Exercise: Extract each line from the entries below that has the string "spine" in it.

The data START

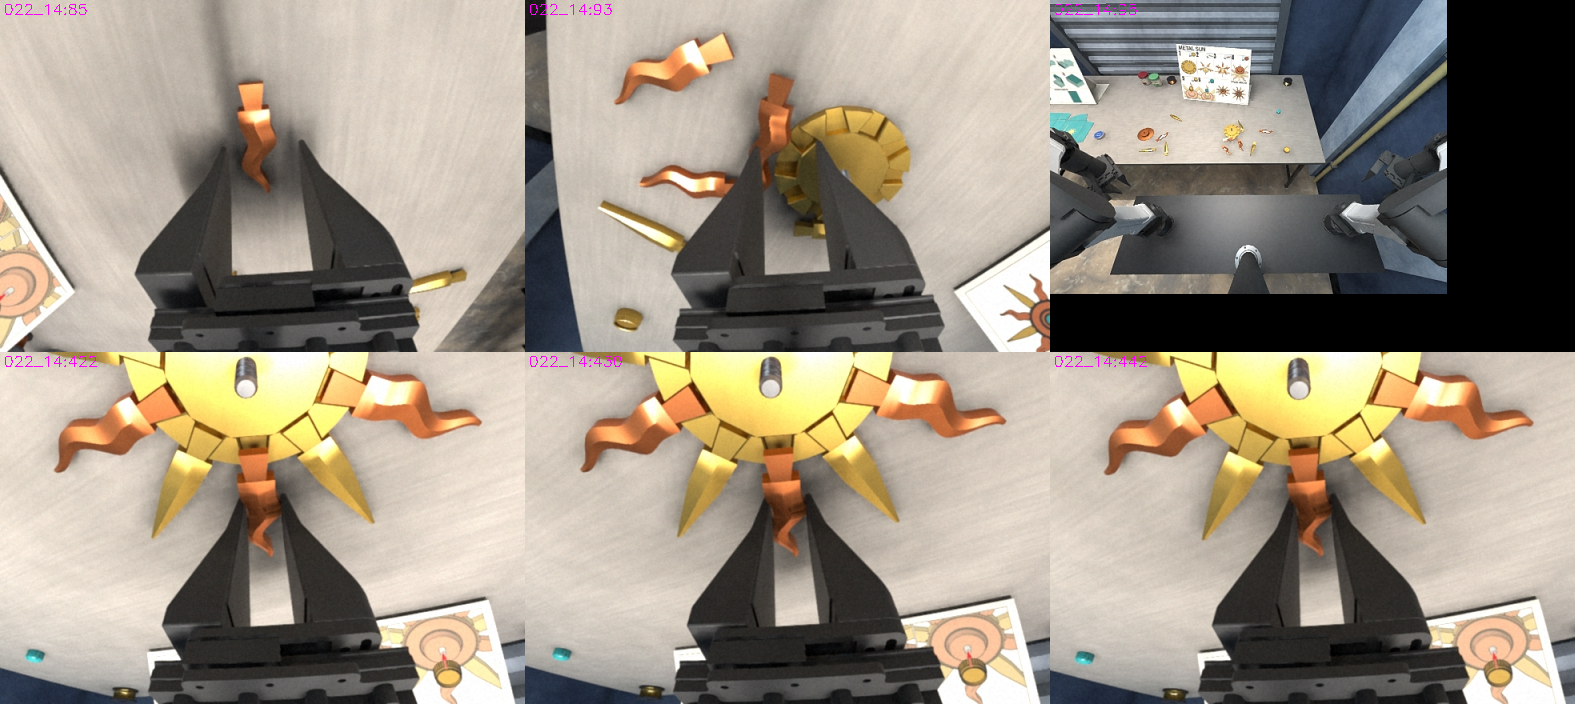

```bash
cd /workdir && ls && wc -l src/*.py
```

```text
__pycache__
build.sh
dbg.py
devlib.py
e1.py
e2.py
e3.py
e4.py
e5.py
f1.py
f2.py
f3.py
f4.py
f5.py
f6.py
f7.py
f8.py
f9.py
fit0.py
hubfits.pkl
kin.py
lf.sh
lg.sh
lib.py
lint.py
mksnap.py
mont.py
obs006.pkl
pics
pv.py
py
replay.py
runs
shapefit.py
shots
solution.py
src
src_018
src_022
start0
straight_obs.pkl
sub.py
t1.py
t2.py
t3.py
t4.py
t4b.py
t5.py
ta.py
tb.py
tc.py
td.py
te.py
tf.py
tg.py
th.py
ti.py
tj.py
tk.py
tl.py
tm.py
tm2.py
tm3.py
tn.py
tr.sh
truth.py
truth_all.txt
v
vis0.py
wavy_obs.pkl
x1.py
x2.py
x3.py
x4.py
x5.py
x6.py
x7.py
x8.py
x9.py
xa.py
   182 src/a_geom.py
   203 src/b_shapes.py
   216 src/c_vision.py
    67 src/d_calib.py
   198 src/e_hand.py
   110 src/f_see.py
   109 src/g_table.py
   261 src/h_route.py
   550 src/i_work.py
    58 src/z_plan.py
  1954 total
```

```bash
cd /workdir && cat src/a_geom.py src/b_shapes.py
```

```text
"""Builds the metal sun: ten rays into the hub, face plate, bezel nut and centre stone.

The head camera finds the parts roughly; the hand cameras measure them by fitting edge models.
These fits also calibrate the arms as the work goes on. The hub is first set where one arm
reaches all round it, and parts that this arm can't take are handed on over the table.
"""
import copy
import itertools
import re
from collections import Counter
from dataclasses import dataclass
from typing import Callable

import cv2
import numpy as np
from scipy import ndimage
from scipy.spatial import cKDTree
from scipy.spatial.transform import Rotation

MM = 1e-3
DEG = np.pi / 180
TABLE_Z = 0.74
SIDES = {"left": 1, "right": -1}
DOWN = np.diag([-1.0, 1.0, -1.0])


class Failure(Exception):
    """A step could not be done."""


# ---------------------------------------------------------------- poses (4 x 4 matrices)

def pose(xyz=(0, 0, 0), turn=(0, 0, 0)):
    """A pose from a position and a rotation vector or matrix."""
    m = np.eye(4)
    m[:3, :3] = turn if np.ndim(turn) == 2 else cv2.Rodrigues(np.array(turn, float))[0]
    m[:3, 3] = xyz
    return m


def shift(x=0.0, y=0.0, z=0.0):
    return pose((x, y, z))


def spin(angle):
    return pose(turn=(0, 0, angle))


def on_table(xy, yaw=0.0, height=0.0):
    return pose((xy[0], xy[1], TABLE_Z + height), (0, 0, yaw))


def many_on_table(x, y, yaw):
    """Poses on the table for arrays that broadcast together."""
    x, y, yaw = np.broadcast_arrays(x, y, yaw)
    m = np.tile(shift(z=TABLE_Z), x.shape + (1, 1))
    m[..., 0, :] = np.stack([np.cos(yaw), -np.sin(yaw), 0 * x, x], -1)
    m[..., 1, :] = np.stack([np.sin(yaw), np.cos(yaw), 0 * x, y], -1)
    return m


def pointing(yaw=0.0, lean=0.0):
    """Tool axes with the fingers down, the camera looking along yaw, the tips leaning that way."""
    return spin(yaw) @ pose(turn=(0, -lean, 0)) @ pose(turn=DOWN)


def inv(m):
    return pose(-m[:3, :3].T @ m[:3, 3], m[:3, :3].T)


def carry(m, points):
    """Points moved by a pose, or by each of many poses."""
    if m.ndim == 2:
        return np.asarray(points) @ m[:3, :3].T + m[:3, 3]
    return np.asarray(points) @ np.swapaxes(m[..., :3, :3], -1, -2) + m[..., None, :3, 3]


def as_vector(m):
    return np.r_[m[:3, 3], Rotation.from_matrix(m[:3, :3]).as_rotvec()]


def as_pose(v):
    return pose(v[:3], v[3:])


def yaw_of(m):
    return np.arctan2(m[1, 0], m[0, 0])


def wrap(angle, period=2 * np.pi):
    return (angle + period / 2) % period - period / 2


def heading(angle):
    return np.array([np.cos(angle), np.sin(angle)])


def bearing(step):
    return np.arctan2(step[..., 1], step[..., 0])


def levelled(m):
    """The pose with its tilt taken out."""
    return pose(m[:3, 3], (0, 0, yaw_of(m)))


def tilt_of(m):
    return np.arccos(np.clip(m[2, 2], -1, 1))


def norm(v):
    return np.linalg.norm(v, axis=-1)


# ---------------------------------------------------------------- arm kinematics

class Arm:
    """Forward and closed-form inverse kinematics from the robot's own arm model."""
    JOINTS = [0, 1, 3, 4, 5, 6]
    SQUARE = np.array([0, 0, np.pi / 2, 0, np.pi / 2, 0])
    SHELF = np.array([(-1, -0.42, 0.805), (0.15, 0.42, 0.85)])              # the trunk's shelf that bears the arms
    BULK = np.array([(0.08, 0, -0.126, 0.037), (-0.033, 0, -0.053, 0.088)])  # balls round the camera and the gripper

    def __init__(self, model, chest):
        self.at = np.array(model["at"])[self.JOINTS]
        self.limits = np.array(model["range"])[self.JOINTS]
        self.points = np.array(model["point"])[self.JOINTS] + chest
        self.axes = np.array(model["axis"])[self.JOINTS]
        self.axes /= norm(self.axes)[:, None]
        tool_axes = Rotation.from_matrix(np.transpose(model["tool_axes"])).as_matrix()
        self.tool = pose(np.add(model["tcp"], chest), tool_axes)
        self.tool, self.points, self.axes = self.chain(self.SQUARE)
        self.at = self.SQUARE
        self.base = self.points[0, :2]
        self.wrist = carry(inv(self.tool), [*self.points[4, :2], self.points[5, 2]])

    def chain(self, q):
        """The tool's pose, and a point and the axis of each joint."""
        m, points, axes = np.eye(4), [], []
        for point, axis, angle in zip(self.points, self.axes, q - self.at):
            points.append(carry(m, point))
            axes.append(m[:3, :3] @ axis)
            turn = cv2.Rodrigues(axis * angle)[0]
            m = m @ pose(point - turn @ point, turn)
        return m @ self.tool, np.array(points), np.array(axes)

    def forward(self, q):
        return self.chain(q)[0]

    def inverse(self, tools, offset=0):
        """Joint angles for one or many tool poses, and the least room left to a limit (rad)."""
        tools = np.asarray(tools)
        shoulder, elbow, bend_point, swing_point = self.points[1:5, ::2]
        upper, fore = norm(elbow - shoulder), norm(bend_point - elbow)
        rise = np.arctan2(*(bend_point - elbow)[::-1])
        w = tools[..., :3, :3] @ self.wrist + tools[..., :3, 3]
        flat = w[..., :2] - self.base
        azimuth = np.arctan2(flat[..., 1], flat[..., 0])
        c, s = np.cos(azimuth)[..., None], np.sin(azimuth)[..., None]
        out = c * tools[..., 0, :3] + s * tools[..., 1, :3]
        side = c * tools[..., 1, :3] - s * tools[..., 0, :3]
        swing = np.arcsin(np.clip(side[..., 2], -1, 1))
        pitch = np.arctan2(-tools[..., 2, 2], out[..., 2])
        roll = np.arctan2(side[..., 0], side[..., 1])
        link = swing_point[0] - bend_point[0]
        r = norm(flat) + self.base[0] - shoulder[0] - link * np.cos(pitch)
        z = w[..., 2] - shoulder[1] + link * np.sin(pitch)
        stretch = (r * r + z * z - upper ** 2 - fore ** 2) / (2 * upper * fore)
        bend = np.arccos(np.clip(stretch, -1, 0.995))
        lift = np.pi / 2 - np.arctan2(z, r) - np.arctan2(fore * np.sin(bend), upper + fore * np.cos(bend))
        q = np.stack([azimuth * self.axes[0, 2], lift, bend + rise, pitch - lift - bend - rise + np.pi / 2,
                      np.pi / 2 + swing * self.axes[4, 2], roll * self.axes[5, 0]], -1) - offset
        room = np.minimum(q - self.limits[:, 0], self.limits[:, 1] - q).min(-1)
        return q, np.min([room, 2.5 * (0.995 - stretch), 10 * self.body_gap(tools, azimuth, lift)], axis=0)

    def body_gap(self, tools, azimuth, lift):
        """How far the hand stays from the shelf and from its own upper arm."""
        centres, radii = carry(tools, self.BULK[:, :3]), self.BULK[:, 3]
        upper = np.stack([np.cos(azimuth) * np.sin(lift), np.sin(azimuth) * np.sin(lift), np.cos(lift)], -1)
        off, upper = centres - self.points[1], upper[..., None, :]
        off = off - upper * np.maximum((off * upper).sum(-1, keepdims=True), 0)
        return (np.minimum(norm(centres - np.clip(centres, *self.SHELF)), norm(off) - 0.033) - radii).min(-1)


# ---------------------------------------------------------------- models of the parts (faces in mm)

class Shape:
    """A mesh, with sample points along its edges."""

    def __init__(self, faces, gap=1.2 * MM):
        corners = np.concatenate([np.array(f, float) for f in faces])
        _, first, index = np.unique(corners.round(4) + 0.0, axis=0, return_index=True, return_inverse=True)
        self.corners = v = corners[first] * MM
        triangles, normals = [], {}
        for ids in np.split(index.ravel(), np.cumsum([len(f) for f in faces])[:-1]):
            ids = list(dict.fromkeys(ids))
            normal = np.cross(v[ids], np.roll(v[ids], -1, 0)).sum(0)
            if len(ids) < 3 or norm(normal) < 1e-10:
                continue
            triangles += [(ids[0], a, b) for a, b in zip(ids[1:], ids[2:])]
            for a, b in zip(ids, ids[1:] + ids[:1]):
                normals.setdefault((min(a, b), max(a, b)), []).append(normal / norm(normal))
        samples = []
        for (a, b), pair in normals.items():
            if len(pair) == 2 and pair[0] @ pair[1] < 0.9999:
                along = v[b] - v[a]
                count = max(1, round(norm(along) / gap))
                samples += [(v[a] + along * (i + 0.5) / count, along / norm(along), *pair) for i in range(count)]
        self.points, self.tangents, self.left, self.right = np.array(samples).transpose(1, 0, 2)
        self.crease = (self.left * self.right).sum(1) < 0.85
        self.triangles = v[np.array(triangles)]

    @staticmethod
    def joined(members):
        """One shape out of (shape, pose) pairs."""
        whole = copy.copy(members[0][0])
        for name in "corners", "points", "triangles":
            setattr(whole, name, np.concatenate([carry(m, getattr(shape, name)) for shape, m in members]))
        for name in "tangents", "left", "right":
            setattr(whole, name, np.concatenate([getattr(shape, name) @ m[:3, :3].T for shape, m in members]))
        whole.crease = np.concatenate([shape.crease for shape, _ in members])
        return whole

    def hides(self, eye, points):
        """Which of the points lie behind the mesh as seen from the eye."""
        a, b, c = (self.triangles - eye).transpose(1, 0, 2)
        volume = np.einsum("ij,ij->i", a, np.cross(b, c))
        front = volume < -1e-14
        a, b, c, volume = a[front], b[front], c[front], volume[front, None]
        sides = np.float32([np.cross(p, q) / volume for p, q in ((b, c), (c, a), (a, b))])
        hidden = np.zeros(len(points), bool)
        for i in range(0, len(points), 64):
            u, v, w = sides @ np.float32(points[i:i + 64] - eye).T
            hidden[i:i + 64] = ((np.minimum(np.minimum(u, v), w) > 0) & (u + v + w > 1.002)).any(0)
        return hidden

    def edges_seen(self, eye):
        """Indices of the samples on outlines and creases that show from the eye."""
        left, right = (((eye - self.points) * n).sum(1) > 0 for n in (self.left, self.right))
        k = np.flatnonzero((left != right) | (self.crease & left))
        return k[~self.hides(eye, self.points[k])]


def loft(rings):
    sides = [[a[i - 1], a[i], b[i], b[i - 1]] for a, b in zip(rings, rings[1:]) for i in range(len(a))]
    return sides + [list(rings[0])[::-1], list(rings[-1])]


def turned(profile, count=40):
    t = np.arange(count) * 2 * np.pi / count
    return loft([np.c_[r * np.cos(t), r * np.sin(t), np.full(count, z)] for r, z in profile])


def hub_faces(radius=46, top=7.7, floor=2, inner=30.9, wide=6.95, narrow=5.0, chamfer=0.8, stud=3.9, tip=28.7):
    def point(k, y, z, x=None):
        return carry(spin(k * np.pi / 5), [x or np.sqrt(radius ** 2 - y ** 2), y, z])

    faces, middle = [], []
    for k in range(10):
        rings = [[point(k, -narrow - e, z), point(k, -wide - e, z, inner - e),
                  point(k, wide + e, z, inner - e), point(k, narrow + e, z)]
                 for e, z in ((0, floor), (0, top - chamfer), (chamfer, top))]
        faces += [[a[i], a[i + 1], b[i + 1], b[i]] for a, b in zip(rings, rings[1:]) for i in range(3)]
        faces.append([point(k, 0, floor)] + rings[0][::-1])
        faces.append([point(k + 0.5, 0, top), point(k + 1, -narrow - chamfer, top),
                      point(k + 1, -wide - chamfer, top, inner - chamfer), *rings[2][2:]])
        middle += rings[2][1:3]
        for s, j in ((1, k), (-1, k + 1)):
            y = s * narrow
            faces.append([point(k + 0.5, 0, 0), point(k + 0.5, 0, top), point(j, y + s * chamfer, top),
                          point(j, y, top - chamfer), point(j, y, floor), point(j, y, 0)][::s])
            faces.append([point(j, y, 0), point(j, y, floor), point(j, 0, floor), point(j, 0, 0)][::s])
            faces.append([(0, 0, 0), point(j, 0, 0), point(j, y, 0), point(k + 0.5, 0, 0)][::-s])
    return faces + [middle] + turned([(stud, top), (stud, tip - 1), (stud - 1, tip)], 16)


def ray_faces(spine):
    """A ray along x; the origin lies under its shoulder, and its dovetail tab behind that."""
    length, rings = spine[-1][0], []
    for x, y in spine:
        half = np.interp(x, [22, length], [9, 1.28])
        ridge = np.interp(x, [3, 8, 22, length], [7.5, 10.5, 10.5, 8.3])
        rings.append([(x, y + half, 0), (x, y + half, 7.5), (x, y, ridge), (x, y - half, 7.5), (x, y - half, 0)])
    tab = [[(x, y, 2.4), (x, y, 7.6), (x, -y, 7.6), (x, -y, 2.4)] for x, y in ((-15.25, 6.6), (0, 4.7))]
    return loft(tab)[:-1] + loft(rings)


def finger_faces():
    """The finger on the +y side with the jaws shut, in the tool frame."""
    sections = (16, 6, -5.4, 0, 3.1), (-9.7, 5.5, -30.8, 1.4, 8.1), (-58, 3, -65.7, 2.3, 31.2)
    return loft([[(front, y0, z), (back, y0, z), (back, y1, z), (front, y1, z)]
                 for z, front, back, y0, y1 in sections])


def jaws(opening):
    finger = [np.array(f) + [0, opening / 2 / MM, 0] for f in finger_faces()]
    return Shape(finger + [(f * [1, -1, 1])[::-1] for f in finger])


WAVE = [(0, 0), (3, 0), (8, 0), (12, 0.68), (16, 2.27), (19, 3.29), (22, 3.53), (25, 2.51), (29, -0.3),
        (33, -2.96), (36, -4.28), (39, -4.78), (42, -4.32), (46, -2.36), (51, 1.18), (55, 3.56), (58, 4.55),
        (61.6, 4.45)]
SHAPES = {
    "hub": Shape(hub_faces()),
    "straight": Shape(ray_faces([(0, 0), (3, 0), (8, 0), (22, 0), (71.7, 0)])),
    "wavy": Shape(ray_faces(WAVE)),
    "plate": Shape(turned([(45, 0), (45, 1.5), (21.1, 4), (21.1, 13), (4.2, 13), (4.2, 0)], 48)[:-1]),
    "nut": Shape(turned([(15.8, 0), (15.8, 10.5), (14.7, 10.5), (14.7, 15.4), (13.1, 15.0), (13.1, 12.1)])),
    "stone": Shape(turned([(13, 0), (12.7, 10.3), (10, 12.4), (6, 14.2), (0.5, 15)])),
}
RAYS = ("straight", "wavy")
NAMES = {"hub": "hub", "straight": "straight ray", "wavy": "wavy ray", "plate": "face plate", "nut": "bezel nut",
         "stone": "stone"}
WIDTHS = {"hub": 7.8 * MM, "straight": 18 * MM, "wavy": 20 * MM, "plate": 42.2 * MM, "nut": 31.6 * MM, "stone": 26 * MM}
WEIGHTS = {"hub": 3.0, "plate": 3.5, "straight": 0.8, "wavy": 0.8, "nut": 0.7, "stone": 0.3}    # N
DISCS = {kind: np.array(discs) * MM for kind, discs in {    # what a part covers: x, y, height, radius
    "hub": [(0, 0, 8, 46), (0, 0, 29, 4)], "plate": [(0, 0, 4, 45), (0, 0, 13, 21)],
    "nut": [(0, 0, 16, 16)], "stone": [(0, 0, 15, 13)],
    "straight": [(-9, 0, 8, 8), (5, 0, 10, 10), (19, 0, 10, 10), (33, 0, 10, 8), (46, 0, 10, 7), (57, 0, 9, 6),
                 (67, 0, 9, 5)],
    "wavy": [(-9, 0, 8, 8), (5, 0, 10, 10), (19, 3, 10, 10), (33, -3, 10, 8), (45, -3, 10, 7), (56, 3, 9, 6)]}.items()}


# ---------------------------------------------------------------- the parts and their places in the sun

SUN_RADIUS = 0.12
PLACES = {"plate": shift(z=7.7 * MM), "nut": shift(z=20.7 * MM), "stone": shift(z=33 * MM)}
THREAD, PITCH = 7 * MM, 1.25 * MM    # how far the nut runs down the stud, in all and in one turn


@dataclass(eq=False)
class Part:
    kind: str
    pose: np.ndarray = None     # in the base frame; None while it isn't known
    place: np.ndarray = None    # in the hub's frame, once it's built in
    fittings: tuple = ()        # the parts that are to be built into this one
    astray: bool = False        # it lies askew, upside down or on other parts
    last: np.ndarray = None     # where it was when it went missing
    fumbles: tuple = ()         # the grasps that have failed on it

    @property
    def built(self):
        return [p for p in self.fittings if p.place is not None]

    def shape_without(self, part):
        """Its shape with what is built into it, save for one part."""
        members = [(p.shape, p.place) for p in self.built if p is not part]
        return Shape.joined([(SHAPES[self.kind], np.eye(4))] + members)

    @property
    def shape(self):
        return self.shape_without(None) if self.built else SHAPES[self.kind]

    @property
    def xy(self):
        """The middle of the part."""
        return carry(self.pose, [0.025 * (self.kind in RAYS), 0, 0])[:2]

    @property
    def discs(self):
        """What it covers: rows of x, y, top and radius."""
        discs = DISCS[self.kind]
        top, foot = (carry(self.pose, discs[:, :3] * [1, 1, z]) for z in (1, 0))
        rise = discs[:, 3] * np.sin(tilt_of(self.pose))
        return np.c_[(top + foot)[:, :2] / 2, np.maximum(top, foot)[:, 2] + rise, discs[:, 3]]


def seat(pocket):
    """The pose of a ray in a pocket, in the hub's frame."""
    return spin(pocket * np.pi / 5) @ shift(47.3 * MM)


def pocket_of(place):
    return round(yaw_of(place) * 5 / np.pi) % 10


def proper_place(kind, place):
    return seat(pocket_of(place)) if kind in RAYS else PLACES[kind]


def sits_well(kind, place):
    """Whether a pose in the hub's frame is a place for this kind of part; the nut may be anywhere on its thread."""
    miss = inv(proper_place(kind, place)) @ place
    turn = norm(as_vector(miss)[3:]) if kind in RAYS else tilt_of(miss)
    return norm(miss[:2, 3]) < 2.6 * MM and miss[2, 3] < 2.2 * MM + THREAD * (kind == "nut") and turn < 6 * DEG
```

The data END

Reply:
def ray_faces(spine):
    length, rings = spine[-1][0], []
    for x, y in spine:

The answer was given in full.